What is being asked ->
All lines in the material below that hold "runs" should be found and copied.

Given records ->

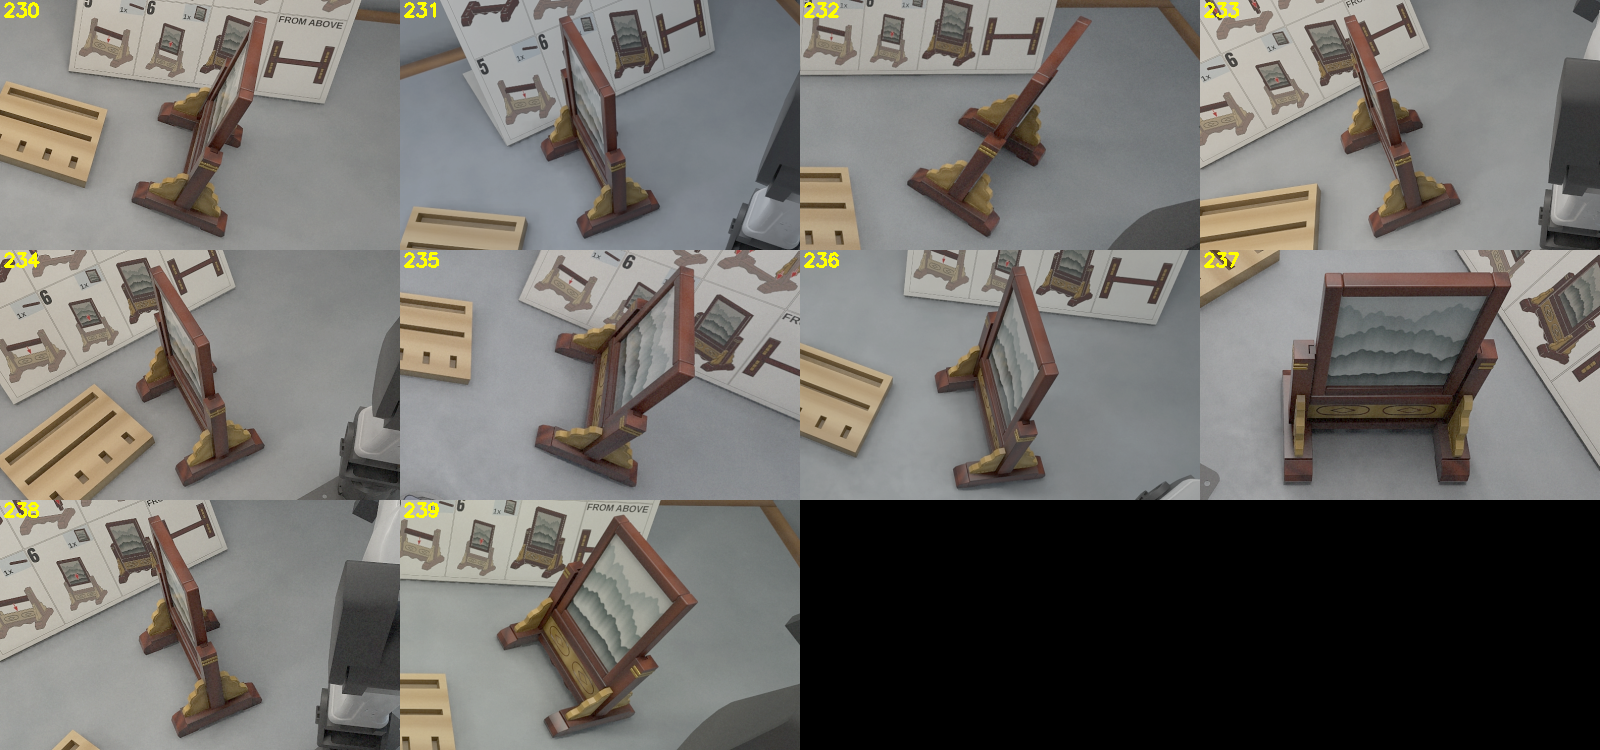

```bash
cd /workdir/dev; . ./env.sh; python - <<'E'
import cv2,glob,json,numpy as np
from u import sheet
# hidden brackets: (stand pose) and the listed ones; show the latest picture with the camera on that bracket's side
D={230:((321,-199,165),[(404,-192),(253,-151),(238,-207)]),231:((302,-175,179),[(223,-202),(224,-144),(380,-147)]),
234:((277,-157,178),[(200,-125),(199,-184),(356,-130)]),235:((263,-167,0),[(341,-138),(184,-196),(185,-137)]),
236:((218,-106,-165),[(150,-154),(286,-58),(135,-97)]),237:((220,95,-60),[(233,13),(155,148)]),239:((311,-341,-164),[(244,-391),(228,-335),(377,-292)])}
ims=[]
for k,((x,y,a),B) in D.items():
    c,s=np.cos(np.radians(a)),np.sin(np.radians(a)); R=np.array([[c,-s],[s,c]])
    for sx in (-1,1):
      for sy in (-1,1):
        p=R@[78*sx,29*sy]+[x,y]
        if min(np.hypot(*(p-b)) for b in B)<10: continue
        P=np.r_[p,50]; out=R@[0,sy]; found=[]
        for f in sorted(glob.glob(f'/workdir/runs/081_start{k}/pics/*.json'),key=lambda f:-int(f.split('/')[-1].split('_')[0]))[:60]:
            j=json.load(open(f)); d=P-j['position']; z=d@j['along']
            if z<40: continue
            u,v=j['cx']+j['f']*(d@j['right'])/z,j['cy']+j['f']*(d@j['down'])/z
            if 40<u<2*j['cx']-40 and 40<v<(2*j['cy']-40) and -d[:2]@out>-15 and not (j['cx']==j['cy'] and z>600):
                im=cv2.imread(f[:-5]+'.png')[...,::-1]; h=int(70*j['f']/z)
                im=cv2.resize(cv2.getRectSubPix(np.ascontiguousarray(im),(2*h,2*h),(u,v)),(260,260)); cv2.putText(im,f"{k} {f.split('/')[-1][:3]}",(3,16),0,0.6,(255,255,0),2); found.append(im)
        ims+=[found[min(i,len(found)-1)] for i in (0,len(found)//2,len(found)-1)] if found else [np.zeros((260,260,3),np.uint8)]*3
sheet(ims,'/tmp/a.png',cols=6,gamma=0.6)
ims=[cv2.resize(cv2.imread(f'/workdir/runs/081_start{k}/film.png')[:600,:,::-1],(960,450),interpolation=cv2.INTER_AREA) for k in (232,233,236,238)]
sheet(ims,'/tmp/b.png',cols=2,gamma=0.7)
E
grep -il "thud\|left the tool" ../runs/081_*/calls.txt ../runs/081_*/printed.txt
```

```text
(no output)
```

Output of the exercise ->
        for f in sorted(glob.glob(f'/workdir/runs/081_start{k}/pics/*.json'),key=lambda f:-int(f.split('/')[-1].split('_')[0]))[:60]:
ims=[cv2.resize(cv2.imread(f'/workdir/runs/081_start{k}/film.png')[:600,:,::-1],(960,450),interpolation=cv2.INTER_AREA) for k in (232,233,236,238)]
grep -il "thud\|left the tool" ../runs/081_*/calls.txt ../runs/081_*/printed.txt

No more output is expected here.